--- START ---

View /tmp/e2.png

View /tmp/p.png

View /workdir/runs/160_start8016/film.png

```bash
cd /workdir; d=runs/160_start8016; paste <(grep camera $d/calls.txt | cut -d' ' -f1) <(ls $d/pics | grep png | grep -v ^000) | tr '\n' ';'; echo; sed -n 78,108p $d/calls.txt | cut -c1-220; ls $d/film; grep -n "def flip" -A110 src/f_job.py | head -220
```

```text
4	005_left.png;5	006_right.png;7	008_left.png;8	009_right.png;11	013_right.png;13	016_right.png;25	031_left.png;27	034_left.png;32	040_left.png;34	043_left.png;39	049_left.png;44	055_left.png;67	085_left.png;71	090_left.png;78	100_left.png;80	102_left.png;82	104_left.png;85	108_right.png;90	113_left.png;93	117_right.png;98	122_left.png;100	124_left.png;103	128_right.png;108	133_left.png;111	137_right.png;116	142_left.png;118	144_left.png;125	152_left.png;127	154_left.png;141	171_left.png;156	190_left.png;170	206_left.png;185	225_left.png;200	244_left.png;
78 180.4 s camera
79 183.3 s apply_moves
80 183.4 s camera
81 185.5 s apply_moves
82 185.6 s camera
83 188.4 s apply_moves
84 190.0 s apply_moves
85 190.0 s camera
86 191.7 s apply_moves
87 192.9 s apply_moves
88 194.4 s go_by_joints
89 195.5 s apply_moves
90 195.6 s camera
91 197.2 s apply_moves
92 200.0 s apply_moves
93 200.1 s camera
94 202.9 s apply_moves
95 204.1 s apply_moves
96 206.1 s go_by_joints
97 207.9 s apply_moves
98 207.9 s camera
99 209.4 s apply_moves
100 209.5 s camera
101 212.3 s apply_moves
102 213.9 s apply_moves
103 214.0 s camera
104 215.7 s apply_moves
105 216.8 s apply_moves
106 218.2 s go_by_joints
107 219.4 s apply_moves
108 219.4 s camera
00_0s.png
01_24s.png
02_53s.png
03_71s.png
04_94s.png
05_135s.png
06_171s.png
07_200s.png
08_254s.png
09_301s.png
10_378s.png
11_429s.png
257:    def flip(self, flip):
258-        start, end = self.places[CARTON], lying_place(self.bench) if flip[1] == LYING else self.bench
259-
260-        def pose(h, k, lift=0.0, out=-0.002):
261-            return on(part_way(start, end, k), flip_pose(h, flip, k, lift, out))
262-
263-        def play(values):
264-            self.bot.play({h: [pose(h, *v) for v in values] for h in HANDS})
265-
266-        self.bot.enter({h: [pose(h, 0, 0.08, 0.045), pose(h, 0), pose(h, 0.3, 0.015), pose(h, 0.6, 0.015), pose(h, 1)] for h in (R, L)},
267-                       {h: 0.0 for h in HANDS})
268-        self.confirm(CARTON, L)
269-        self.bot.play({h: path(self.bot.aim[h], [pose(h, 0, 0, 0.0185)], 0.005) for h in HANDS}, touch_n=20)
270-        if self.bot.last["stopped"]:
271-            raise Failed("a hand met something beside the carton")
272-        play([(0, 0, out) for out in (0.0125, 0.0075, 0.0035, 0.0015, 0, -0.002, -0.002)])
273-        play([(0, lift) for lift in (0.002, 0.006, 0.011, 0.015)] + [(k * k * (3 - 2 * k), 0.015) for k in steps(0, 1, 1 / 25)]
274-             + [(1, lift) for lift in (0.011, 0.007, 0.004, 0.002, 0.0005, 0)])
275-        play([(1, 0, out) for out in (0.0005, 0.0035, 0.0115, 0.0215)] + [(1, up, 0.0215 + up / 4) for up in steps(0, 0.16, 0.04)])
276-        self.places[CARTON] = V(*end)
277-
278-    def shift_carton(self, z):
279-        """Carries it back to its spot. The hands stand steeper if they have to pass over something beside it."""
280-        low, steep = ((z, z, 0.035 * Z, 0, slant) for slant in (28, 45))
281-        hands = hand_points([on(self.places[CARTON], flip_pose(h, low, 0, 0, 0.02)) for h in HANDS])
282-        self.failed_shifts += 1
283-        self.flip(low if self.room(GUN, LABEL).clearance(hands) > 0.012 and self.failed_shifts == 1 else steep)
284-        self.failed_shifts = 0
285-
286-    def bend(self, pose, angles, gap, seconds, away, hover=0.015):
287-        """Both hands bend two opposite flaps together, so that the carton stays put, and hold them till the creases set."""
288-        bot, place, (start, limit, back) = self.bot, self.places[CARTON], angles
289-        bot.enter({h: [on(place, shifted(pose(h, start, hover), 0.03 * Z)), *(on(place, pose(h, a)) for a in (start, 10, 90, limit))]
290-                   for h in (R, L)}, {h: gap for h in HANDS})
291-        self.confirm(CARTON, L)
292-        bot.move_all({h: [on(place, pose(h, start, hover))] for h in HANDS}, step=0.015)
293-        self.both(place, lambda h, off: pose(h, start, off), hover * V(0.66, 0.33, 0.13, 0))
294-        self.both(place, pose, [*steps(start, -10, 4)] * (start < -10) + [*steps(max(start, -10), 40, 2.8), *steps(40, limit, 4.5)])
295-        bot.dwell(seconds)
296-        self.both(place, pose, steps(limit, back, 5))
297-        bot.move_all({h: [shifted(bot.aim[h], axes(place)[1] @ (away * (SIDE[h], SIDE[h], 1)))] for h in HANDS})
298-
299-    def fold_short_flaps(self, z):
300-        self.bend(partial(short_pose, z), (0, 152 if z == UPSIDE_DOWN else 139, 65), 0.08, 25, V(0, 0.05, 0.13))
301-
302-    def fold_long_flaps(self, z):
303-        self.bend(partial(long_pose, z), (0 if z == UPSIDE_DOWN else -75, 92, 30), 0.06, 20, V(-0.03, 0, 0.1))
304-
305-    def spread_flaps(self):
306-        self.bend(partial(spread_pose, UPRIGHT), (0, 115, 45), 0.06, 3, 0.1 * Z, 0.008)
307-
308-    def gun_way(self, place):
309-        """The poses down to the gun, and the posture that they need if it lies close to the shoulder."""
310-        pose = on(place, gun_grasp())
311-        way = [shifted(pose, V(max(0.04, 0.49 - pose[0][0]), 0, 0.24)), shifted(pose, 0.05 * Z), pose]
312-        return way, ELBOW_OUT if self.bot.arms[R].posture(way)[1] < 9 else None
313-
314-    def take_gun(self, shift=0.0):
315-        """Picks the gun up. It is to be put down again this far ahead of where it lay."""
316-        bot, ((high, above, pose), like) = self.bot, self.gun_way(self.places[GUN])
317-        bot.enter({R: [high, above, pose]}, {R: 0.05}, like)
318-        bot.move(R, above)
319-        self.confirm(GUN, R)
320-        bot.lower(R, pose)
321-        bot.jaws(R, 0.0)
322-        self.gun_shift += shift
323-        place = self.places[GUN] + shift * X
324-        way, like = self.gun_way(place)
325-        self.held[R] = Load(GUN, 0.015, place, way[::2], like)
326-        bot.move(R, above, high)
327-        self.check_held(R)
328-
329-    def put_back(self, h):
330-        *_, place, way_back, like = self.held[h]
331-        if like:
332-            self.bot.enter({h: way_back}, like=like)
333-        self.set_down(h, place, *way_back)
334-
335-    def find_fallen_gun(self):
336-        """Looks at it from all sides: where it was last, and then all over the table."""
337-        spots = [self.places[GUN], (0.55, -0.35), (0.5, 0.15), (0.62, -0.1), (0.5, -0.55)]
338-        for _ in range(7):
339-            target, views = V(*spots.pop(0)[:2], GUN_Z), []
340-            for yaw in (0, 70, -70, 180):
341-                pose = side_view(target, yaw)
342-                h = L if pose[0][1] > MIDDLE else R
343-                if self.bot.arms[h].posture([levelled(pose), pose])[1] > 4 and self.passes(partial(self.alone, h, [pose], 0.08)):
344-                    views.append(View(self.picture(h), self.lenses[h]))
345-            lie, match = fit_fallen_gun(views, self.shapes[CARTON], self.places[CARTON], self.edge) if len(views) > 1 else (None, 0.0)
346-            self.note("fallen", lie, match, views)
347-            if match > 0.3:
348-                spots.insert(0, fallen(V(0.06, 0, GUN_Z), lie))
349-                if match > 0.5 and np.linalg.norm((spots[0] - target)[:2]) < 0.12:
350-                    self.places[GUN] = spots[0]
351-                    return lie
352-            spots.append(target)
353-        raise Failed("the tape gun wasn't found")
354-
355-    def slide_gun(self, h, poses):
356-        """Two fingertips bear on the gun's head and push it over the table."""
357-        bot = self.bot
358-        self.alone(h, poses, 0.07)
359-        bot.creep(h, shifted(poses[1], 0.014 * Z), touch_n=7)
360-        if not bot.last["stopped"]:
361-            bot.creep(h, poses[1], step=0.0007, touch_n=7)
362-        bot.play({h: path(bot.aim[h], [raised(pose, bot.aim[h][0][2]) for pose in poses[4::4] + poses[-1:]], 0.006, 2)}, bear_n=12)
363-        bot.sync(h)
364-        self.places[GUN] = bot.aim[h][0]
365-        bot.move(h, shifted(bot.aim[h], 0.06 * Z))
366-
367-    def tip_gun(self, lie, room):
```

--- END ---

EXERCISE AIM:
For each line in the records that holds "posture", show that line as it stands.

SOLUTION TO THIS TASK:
309-        """The poses down to the gun, and the posture that they need if it lies close to the shoulder."""
312-        return way, ELBOW_OUT if self.bot.arms[R].posture(way)[1] < 9 else None
343-                if self.bot.arms[h].posture([levelled(pose), pose])[1] > 4 and self.passes(partial(self.alone, h, [pose], 0.08)):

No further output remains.